Rail characteristics
- No. of tracks: 1

History
- Opened: 12 December 1954; 71 years ago
- Destroyed: November 2022; 3 years ago

Location
- Interactive map of Antonivka Rail Bridge

= Antonivka Railway Bridge =

The Antonivka Railway Bridge (Антонівський залізничний міст) was a single-track railway bridge over the Dnieper, in the Kherson Oblast in southern Ukraine. It connected rail networks in Ukraine on either side of Dnieper. The Kherson–Kerch Railway line ran over the bridge. The bridge was destroyed after the retreat of Russian troops in November 2022.

==Geographical location==
The bridge is located at kilometre 43.5 of the river near the confluence of the Inhulets and the Dnieper and six kilometres east of the urban settlement of Antonivka, in Kherson, after which it was named.

==History==
The construction of the bridge began in 1939, but with the beginning of the German-Soviet war it was interrupted after the first pillars had been installed. The Germans built a railway bridge some distance downstream, which was destroyed during the war.
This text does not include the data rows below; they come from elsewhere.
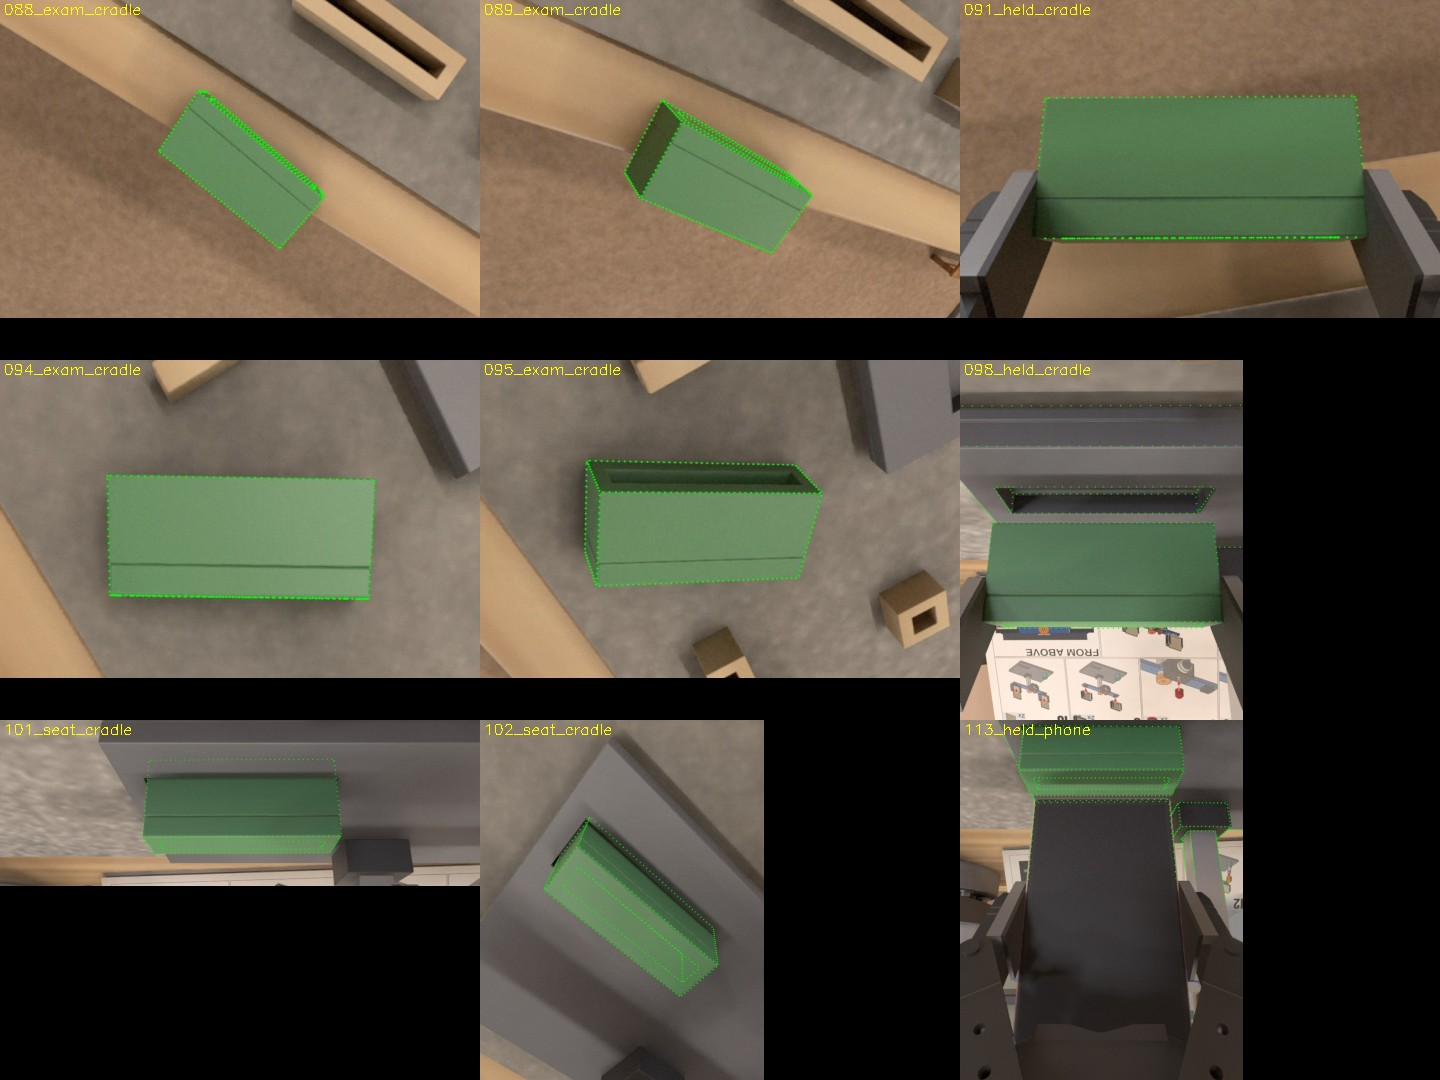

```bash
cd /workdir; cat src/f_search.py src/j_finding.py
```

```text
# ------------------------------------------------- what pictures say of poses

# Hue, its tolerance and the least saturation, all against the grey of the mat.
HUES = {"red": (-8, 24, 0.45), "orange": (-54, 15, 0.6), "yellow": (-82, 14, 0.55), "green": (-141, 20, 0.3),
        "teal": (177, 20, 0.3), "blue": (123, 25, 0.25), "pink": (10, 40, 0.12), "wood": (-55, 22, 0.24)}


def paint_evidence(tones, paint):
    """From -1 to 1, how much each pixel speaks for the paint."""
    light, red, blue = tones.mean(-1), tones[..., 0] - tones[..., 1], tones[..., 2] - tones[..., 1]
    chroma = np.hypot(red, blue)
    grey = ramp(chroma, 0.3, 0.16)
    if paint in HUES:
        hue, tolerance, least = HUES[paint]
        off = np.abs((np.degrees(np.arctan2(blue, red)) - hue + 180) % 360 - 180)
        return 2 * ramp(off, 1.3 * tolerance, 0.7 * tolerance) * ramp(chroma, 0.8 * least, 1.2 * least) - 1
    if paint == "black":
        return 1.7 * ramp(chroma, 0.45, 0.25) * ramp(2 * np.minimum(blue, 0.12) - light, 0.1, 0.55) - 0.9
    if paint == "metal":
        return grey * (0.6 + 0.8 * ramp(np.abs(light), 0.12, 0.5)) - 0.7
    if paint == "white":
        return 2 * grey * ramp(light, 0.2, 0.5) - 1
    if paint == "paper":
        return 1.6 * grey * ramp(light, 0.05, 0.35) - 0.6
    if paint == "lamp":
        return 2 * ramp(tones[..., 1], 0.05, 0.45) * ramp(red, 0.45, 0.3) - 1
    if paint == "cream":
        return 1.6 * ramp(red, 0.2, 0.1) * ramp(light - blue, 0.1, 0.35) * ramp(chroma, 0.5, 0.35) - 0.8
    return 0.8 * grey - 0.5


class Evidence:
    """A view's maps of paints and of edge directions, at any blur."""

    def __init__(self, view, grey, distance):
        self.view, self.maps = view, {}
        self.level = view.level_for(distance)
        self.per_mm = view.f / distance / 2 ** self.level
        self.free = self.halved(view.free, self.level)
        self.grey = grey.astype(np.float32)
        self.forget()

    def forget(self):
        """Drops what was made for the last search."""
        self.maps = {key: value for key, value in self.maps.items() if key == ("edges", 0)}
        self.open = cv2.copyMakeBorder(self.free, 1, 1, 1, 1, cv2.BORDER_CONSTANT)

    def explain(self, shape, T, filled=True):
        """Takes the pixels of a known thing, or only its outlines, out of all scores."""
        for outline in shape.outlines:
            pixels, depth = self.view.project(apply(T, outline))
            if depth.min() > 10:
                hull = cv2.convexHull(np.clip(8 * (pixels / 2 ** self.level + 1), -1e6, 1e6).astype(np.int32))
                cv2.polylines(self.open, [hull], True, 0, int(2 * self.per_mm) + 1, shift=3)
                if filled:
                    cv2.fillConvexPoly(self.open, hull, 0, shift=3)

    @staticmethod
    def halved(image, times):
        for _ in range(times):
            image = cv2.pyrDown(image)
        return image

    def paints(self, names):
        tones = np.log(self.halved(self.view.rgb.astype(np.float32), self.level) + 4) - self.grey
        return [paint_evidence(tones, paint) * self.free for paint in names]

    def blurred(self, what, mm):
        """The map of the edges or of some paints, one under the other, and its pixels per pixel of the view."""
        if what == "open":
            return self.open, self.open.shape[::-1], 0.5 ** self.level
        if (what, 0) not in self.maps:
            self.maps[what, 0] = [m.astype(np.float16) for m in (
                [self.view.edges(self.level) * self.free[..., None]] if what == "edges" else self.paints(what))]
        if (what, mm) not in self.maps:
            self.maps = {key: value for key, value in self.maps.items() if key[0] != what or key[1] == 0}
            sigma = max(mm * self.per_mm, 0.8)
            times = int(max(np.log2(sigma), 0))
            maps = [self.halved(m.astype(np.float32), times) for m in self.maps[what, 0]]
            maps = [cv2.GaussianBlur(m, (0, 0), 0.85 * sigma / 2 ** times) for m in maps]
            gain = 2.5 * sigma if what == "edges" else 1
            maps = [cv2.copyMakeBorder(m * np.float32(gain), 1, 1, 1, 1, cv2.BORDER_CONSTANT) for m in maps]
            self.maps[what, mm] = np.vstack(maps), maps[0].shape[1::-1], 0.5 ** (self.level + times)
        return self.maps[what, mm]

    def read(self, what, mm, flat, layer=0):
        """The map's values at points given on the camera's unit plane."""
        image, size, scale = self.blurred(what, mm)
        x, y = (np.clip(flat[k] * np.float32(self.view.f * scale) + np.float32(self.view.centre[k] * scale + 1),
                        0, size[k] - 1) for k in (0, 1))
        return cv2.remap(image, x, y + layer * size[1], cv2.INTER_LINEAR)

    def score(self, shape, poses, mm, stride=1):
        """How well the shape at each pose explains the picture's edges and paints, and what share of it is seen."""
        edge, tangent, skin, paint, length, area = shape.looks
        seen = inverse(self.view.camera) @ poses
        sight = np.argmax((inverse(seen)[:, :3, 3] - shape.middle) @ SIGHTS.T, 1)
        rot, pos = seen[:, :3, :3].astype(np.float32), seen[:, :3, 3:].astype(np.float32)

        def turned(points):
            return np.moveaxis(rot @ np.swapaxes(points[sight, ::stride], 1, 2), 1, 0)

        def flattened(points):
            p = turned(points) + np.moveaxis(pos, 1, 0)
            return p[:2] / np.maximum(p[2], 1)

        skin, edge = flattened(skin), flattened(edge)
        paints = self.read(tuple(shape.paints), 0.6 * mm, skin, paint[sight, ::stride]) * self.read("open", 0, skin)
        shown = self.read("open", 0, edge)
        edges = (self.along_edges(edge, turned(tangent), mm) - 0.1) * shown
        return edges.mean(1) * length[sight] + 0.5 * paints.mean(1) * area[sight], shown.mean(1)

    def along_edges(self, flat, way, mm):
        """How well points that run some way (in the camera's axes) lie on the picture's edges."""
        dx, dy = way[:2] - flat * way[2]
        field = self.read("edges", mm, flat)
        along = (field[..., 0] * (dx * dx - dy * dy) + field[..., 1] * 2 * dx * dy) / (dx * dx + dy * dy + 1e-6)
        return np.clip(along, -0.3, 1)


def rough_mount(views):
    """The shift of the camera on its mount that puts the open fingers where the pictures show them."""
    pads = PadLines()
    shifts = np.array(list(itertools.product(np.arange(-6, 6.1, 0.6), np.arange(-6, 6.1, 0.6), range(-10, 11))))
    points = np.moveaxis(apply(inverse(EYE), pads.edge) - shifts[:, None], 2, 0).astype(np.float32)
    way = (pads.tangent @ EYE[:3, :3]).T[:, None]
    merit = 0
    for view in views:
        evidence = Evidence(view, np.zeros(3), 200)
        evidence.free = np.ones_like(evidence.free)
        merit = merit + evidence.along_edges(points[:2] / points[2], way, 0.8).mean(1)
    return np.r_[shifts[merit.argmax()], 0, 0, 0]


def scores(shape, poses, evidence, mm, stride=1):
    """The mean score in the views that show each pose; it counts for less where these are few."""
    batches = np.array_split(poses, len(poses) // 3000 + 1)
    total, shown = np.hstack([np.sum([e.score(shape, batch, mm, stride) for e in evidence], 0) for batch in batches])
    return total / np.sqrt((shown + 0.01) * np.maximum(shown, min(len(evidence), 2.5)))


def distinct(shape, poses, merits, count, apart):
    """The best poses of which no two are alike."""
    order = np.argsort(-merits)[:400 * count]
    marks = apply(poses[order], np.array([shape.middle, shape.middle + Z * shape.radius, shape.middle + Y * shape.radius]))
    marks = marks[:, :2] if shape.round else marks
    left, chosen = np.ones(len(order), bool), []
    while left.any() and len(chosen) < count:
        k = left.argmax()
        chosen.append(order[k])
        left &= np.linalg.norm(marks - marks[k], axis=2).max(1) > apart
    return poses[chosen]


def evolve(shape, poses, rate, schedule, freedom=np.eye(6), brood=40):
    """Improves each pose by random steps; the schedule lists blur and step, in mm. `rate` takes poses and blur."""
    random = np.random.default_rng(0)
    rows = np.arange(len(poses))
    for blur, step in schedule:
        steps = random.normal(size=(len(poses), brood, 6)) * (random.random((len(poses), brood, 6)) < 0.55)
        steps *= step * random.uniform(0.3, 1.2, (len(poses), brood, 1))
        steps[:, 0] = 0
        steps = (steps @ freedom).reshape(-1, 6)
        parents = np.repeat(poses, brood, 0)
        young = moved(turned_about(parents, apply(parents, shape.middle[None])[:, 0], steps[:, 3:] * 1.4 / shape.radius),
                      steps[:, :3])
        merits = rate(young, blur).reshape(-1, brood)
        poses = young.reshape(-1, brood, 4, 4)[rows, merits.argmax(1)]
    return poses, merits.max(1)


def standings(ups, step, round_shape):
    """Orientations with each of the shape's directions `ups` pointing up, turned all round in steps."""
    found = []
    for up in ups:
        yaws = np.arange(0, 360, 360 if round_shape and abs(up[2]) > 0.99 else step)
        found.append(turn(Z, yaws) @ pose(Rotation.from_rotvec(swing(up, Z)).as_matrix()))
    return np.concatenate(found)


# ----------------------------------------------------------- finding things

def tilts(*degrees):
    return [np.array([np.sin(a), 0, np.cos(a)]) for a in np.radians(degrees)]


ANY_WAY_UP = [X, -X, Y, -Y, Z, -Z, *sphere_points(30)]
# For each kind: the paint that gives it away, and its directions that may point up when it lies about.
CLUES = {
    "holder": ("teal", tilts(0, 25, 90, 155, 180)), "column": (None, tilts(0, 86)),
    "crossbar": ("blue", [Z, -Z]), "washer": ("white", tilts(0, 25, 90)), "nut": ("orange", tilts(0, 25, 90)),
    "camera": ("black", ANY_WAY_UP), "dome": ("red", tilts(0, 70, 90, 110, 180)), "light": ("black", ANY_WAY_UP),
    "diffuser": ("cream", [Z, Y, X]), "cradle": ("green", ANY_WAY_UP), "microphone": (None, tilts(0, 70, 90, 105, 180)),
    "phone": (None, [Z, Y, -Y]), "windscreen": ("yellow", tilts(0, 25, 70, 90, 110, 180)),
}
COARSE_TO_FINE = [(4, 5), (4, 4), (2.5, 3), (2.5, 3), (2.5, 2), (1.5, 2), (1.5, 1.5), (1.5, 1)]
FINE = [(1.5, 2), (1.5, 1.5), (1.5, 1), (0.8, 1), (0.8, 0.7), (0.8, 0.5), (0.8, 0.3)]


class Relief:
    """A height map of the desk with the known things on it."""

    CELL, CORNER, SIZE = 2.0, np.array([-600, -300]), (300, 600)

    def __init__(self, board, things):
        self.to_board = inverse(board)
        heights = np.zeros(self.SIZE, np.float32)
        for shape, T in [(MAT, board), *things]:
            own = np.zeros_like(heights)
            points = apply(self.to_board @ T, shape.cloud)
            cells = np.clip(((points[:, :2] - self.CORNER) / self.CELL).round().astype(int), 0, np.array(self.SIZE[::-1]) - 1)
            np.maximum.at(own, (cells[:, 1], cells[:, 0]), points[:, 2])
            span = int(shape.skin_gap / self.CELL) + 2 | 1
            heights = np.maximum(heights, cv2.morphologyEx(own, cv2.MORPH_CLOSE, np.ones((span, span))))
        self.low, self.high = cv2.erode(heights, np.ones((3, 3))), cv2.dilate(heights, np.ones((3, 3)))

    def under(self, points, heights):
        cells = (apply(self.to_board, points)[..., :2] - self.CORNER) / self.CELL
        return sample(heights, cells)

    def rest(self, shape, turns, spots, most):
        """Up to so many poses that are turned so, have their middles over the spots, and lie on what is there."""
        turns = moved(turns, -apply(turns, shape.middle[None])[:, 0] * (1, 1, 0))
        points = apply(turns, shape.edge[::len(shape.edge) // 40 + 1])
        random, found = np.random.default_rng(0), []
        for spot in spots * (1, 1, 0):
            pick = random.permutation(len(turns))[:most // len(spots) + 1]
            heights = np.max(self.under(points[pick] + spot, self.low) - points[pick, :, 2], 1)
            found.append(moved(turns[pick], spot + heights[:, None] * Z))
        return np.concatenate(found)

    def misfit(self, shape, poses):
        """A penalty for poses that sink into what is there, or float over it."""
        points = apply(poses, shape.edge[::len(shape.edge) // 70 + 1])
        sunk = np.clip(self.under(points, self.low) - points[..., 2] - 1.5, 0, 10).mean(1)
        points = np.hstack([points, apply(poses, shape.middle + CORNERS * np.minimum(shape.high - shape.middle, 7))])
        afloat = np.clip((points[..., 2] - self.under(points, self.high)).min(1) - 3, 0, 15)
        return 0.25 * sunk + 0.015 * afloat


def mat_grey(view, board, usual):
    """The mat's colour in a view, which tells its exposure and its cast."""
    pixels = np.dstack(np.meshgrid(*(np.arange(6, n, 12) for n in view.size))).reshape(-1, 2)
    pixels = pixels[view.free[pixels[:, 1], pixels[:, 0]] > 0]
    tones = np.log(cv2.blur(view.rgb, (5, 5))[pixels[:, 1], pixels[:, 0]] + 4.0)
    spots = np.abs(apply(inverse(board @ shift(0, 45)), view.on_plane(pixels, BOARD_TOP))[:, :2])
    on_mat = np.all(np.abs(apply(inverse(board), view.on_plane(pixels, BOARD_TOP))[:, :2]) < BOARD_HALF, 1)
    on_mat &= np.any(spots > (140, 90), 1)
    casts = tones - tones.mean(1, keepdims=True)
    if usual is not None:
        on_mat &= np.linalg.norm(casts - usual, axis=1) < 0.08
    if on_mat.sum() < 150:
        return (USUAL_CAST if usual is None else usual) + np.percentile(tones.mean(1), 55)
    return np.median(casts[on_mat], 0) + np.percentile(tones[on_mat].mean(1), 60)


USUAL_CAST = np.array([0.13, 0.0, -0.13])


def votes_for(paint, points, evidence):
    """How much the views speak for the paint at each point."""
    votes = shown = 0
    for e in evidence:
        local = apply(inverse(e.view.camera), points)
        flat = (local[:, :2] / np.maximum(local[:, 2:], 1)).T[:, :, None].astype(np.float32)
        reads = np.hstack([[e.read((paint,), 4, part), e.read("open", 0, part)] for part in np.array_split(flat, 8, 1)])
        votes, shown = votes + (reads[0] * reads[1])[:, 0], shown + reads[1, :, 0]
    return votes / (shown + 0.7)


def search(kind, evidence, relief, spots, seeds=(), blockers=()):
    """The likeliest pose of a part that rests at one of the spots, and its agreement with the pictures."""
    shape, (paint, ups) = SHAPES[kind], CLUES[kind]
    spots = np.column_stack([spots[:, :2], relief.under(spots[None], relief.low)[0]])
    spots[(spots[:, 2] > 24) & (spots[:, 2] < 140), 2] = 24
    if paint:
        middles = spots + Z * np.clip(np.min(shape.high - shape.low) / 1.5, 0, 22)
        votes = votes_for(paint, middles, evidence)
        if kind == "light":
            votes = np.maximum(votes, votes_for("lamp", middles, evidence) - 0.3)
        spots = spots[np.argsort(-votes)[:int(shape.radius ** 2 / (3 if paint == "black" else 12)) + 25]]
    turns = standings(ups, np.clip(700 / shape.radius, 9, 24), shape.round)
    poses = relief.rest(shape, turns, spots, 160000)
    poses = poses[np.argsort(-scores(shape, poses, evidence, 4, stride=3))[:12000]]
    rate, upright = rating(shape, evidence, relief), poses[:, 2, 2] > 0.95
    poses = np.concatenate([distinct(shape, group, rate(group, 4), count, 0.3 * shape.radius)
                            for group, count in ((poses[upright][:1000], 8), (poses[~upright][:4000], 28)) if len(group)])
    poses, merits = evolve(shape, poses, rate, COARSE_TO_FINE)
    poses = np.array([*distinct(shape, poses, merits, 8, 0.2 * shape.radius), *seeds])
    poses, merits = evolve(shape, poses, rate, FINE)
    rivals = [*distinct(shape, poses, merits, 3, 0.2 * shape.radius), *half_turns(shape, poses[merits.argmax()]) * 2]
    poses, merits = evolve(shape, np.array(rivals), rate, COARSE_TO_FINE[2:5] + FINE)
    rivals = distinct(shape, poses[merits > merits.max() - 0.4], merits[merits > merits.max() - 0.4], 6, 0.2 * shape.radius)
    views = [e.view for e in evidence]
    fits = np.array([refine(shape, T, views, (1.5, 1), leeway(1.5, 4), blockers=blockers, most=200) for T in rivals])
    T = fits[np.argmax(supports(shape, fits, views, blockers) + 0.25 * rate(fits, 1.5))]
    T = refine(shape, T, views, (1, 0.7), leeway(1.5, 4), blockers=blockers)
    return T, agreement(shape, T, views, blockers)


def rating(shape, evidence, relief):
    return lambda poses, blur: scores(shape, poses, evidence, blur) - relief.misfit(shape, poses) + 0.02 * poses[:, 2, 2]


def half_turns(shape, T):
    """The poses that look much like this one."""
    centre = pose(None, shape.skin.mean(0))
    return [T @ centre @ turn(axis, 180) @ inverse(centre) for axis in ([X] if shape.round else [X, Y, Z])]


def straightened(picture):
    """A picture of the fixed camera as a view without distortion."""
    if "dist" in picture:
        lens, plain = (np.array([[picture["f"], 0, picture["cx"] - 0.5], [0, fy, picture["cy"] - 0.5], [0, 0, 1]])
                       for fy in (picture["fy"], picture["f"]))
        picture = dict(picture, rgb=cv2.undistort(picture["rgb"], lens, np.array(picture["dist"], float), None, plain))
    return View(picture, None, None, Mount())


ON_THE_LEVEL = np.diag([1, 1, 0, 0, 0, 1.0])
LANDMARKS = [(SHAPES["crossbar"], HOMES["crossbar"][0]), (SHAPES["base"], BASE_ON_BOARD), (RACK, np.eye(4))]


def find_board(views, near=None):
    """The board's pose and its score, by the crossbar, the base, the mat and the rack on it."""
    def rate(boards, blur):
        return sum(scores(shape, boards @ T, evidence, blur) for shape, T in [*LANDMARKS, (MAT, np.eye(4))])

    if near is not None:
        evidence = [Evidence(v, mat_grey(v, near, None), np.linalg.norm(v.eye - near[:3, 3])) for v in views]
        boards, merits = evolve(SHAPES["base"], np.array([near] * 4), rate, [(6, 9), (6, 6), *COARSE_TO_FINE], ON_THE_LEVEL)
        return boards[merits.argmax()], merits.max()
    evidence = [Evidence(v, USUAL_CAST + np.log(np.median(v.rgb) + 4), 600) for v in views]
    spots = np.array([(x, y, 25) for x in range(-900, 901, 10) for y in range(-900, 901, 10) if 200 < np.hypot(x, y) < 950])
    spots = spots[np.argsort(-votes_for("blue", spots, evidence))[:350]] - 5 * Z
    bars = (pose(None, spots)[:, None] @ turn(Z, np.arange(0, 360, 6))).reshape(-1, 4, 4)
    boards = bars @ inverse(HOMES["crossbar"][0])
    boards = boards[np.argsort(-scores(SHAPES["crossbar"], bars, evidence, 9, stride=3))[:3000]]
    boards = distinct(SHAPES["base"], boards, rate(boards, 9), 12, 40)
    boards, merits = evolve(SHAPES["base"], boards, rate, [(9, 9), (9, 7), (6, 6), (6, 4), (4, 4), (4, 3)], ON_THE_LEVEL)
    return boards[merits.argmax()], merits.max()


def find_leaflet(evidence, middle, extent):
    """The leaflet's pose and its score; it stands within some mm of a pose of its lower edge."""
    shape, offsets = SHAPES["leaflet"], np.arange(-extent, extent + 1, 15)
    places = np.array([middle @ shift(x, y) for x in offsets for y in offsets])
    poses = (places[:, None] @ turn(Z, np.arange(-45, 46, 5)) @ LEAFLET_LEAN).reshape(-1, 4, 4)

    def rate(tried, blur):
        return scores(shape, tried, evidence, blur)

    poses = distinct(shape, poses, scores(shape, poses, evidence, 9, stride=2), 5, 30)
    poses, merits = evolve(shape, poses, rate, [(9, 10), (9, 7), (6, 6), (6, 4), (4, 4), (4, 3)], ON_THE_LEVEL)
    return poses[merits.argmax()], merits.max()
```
A railway engineering regiment familiar with overcoming water barriers was commissioned in 1949 to build the nearly one kilometre-long strategic bridge. The railway bridge was put into operation on 12 December 1954.

In the course of the Russian attack on Ukraine beginning in 2022, the bridge became strategically important as a route for Russian troops heading west. After the bridge had fallen into Russian hands during the first days of the war, it was made impassable by Ukrainian air raids during the summer of 2022. The bridge was completely destroyed in November 2022 during the withdrawal of Russian troops from the right bank of the Dnieper, as was the nearby Antonivka Road Bridge.